I have been wondering... what if I saw my ex again one day? Will I say hello or just walk away so that he won't see me.
We'd been breaking up for more than 7 months already.
That was the worst breakup in my breakup-history. He ignored me for weeks before we broke up. I thought he was busy so I asked for the break up. After that, I found out he had sex with a girl before we even broke up. He didn't want to be a 'bad person,' so he wanted me to ask for the break up and think that that was my fault. I recall the moment I rang him to ask for the reason. That girl was beside him. My heart was broken into tiny, minuet pieces that time.
He was the one that hurt me the most. Perhaps he was the only ex that I trusted so much.

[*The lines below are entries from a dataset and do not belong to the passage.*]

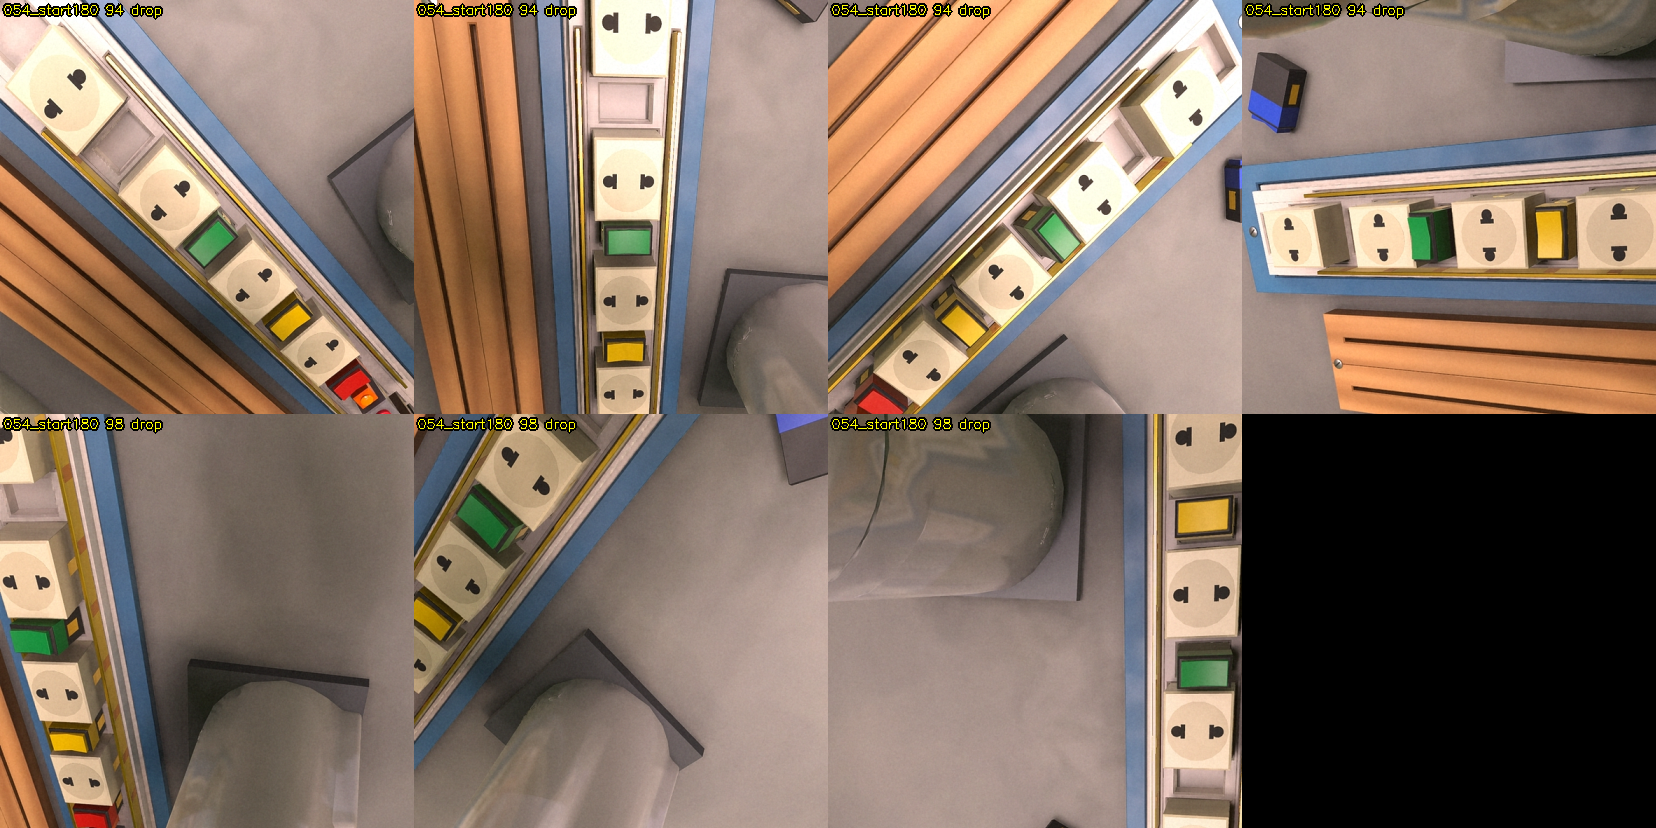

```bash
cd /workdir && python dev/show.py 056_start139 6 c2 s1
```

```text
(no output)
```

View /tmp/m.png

Sometimes I ask myself, should I say hi or just walk away if I bump into him again one day? Should I pretend to say hello and hide the hurt-feeling or just don't give a damn?
Comments (119)
well in most cases, i would always tell people to talk to their ex's
but in this case, you have every right to ignore him. he was a freaking jerk to have sex with someone behind your back, WHILE YOU WERE STILL TOGETHER.
its disgusting that he would do that to you.
i cant imgaine how it feels to be in your situation but, im sure it hurts.
you dont have to say hi to him.
Just say hi. That's always been my policy.
No need for niceties beyond that.
find a better bf.... and say hi to him. :)
get prettier and say hi to him:)
i had the worst break up in my life with my ex also..
except that he didnt cheat on me or anything like that...
he doesn't deserve any respect of acknowledgment besides a cold look and cold shoulder.
don't say hi, just walk on by
that's what I've vowed to do if I ever see my ex again .... that asshole
I'd walk away from mine.
that's so ridiculous lmfao. what swagger he must think he has! to pull off that kind of bullshit, wow. what kind of cold motherfucker would do something like that? shits fucked up.
Ignore him. Walk away. Its the best thing, in my opinion.
Say hi.
i think each ex is a different case.
i would say hi to my ex.
i don't think you should; doesn't deserve it.
I would be the better person & say hi & keep walking. Anything beyond that is optional.
@XoAsianBabioX@xanga - @x_v_yumi_v_x@xanga - Both of these. Work on yourself (i.e. be the best person, inside and out, you can be) and don't be anything but cold to him. Move on. If he sees you, it can't hurt to be the best you've ever been and possibly make him regret his asshole ways.
http://www.youtube.com/watch?v=VfEwye9wn44
Good listen....your blog made me think of this.
I would stop and say hi... probably have a good little chat too. The breakup with my ex wasn't mutual but he understood how I felt and respected that. It was sad but I'd say we're still friends. I mean, we know each other so well, how could we not be friends? Anyway that was way back in high school- sophomore year. I haven't spoken to him in a few months now actually. So we'd definitely catch up.
my ex and i usually just don't acknowledge each other, but there's no animosity.
ignore him.
make eye contact, and then go flirt with the next hottie you see [or the next 7]
walk away
Saying hello would be the polite thing to do.
Sure, he's a douche, but that shouldn't stop you from being cordial, you know?
(:
there's no point in small talk
give him a hi w. your eyes, and a "too bad u missed out" walk away from him...yupe
@x_v_yumi_v_x@xanga - haha that's a good one, i like that
The best thing to do, walk away. Ex g/f or b/f are ex. Don't drag past to present. it will one crush you more.
I think you'll have to see how you feel at the time.
Personally? I say hi and pretend I'm happier than I've ever been. No one wants to see their ex happy. No matter who well the relationship ends... and especially if it ends awfully like yours, no one wants to see their ex happy. They may want their ex to BE happy, but seeing it is always too much. It's like you meant nothing to them, that you're time together was just a blink in time that didn't effect you.
Be happy. Show him you are happy. It'll hurt him more than ignoring him or putting on a sad hurt face ever could.